There are three seating areas and we made use of one overlooking what you can see in the next photo. We were hopeful that we would see water birds, and you might be lucky and see a Bald Eagle. None today however. There are also two other overlooks that would be suitable for fishing. People can fish here but I saw a sign saying a fishing permit would be needed first, and it gave the numbers where you could obtain one.
I found a large plant of blooming Orange jewelweed (botanical name (Impatiens capensis). Other names are Spotted touch-me-not, Spotted jewelweed and Orange balsam. Another wildflower that is native to North America. Also considered mildly toxic compared to others but not to be taken lightly as children can become more ill if they eat it by mistake. I am amazed at how many plants we need to be wary of.
Speaking of which, next you will see the Carolina horsenettle (botanical name Solanum carolinense) and is a member of the nightshade family. Also known as Sand brier, Devil's tomato, Bullnettle and Tread-softly. Native to the central and eastern United States and northern Mexico. It has been prohibited in Arizona as a noxious weed. The fruit can be mistake for an unripened tomato don't you think? The flowers and leaves of the carolina horsenettle are very similar to those of the eggplant. When the fruit matures, it turns attractive yellow, and many people mistake it as edible and it will cause some nasty side effects if ingested.
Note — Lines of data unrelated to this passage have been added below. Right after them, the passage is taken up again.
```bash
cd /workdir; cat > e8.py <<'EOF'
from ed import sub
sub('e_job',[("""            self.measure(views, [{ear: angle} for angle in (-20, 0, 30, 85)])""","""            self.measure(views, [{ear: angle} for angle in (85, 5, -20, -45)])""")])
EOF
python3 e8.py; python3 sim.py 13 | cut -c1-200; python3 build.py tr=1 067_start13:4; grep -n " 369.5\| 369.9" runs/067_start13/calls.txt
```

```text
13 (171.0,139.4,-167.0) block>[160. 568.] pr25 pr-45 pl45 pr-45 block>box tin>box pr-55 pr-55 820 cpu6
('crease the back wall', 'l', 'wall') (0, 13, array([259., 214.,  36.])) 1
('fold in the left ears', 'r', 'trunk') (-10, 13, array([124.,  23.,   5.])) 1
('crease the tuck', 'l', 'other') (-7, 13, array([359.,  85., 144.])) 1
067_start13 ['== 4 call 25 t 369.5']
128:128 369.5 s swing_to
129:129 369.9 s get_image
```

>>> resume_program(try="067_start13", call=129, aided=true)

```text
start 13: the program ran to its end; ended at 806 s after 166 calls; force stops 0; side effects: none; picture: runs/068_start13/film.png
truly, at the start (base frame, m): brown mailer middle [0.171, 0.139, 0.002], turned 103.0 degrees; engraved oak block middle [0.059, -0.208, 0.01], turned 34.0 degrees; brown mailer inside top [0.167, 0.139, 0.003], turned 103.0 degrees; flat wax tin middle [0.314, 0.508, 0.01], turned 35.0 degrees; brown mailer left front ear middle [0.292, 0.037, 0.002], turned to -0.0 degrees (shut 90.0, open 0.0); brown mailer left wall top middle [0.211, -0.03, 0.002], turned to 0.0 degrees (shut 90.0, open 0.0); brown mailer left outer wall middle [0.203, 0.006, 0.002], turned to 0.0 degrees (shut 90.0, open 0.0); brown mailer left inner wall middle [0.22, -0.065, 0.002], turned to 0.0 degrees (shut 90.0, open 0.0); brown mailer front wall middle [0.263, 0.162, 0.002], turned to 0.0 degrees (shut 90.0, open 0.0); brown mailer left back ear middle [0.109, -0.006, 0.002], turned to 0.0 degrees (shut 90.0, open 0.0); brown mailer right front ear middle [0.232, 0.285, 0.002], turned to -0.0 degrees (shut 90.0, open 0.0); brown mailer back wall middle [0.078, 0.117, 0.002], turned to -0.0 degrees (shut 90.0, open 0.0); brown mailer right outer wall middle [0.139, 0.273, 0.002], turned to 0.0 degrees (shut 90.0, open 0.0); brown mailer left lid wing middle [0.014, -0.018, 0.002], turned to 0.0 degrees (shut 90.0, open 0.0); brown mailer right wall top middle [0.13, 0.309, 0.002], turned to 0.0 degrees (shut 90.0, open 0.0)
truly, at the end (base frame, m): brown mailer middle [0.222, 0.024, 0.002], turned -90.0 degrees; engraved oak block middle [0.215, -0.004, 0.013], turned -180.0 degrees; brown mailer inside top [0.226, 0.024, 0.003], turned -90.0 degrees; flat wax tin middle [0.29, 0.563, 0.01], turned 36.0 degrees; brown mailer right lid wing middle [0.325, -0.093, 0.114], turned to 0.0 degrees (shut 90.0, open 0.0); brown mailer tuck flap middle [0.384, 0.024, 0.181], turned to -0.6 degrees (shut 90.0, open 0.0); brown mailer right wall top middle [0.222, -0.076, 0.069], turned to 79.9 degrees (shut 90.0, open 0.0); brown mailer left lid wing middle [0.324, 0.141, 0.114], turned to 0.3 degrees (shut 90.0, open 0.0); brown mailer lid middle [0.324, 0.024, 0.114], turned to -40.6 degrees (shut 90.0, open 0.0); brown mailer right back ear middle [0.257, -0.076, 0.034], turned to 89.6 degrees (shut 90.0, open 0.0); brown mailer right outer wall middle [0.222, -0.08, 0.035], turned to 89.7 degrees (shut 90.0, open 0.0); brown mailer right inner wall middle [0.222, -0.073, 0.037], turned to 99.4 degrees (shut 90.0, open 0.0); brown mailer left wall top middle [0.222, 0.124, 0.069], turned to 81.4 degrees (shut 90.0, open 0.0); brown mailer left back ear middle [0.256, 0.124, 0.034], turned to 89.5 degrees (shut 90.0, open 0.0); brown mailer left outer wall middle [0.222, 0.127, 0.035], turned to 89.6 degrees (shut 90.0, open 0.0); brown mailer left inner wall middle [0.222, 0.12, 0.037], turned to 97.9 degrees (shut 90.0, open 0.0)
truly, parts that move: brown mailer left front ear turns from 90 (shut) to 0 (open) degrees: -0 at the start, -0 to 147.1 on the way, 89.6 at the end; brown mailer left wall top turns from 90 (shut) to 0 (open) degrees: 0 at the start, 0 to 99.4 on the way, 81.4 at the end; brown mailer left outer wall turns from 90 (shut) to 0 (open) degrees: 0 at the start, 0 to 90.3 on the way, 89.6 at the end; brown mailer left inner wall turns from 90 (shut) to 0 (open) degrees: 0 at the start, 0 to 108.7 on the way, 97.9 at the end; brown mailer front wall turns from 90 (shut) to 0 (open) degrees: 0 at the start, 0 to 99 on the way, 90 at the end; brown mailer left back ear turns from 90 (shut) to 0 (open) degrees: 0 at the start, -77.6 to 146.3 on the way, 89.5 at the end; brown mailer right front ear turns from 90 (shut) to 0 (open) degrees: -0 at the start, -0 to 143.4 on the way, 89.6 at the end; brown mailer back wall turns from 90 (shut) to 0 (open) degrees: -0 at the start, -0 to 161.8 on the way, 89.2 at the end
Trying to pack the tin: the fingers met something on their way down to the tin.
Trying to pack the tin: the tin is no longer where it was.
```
Another plant to stay away from when tromping through the woods, but no tromping in these woods! It is native to the central and eastern United States and northern Mexico. Once established, Carolina horsenettle colonies are difficult to control or eliminate. I have provided three links where you can read about it in more detail, with photos, here, here (scroll down to the fourth paragraph) and here.
We came across several small carpets of cobwebs laying flat on the grass. Ever curious I looked up what kind of spider made these. It belongs to the American grass spider. They usually occur in cool season grass with lots of shade. It's not a sticky web but serves as a vibrating notification system to alert the spider when a potential meal is wandering by. Non-venomous to us thankfully. These are also called funnel spiders. The spider builds its funnel first, and then the 'carpet'. That funnel goes from the web goes down to its lair, a hole in the ground.
Grass spiders are actually beneficial as if you try to get rid of them, you will see a rise in non-beneficial pests to your garden. It was said back in the day, that if there is dew on grass spider webs in the morning, it will be a beautiful day. If you don't have an aversion to these things, here is a link where you can find photos and information.
Gregg took several photos on our walk and he noticed the following insect lying in the grass. It was very well camouflaged and I could hardly see it. It is either a female Eastern Common Pondhawk dragonfly, or could be a juvenile. I am not an expert on these things. The male as they age gradually turns a powdery blue from their abdomen to their thorax.
The next photo could be the male? You can look here if you interested.
The next two shots could be the same, but it was too far away for me to be certain, even with cropping.
I have one more post from this park which I will share tomorrow.